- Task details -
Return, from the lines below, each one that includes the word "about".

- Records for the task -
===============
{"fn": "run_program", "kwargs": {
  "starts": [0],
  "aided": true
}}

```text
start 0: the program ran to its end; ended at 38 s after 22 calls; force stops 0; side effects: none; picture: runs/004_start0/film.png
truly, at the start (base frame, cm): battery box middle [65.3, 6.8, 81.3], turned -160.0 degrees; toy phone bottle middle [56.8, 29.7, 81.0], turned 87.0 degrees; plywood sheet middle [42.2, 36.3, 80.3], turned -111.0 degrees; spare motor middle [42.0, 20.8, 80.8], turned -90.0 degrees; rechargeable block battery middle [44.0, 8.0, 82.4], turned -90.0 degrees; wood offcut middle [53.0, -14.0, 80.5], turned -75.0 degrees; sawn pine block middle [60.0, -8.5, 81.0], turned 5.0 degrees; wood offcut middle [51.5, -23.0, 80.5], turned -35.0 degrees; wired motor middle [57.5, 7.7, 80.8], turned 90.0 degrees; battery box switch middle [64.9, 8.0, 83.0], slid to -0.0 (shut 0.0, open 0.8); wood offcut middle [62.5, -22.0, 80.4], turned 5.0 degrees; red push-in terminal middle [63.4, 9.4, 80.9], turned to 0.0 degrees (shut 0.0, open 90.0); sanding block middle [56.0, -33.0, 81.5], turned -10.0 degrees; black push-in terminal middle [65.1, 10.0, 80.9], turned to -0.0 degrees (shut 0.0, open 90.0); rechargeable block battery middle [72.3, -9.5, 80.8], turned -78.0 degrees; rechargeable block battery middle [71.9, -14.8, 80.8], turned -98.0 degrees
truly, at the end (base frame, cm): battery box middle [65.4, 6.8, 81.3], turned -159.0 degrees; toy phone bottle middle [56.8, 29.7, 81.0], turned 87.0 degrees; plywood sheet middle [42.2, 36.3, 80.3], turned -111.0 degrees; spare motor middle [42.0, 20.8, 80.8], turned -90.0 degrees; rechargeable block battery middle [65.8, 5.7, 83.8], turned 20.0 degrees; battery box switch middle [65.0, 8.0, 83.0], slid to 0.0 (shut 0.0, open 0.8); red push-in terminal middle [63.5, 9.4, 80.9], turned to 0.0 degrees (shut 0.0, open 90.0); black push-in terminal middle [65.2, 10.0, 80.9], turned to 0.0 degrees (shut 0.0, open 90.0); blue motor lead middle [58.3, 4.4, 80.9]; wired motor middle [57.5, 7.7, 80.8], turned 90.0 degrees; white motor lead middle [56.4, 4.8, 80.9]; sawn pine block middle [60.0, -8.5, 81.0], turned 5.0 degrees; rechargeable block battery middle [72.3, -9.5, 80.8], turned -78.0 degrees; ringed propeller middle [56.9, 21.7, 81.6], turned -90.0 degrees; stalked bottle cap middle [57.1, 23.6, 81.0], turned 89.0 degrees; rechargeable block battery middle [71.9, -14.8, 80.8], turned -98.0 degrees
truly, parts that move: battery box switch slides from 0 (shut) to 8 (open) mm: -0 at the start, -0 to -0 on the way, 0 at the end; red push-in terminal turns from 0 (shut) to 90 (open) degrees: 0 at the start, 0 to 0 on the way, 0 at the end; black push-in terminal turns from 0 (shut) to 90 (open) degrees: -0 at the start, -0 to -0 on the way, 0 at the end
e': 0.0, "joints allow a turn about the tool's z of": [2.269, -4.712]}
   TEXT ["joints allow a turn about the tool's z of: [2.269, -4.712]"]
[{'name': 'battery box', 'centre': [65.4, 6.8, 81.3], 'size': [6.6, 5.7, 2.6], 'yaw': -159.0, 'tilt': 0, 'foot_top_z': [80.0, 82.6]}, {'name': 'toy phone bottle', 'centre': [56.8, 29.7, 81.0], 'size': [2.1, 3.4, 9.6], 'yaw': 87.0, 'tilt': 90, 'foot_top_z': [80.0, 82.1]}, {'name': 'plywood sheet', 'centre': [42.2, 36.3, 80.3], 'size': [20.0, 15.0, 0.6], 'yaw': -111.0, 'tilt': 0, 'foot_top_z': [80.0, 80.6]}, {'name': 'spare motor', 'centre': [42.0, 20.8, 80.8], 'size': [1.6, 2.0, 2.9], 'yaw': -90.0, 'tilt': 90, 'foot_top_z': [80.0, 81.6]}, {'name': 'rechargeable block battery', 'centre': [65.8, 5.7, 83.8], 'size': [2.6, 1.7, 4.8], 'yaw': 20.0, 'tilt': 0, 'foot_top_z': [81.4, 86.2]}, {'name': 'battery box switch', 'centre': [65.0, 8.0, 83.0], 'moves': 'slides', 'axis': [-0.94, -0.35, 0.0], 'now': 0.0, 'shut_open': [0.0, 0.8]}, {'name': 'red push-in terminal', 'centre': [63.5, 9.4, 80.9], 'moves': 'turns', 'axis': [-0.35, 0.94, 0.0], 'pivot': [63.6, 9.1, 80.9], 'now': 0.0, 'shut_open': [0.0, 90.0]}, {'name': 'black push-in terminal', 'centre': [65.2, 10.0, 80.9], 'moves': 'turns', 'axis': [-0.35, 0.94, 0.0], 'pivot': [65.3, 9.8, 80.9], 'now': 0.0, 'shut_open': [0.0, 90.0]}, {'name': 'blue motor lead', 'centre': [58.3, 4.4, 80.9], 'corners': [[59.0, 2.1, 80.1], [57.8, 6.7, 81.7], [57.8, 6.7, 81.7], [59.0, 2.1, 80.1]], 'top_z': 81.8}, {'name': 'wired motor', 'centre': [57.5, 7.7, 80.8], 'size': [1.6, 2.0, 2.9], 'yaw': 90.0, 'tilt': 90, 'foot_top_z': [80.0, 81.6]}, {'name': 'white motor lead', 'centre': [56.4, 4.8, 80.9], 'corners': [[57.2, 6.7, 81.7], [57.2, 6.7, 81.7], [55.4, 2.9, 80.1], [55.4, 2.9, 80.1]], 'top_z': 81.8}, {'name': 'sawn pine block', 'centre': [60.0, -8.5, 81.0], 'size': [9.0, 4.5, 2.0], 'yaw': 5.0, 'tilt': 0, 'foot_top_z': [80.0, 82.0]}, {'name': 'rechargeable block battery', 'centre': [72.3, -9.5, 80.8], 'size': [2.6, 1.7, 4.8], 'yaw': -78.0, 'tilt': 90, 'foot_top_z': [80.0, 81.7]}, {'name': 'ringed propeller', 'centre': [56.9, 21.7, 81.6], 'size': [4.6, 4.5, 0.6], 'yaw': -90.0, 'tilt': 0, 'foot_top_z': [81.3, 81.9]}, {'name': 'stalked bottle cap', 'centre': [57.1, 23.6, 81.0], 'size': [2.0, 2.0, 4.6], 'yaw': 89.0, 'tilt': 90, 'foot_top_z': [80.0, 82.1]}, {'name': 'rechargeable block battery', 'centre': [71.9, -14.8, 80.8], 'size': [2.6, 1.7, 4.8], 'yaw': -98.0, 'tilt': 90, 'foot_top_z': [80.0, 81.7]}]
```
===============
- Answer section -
e': 0.0, "joints allow a turn about the tool's z of": [2.269, -4.712]}
   TEXT ["joints allow a turn about the tool's z of: [2.269, -4.712]"]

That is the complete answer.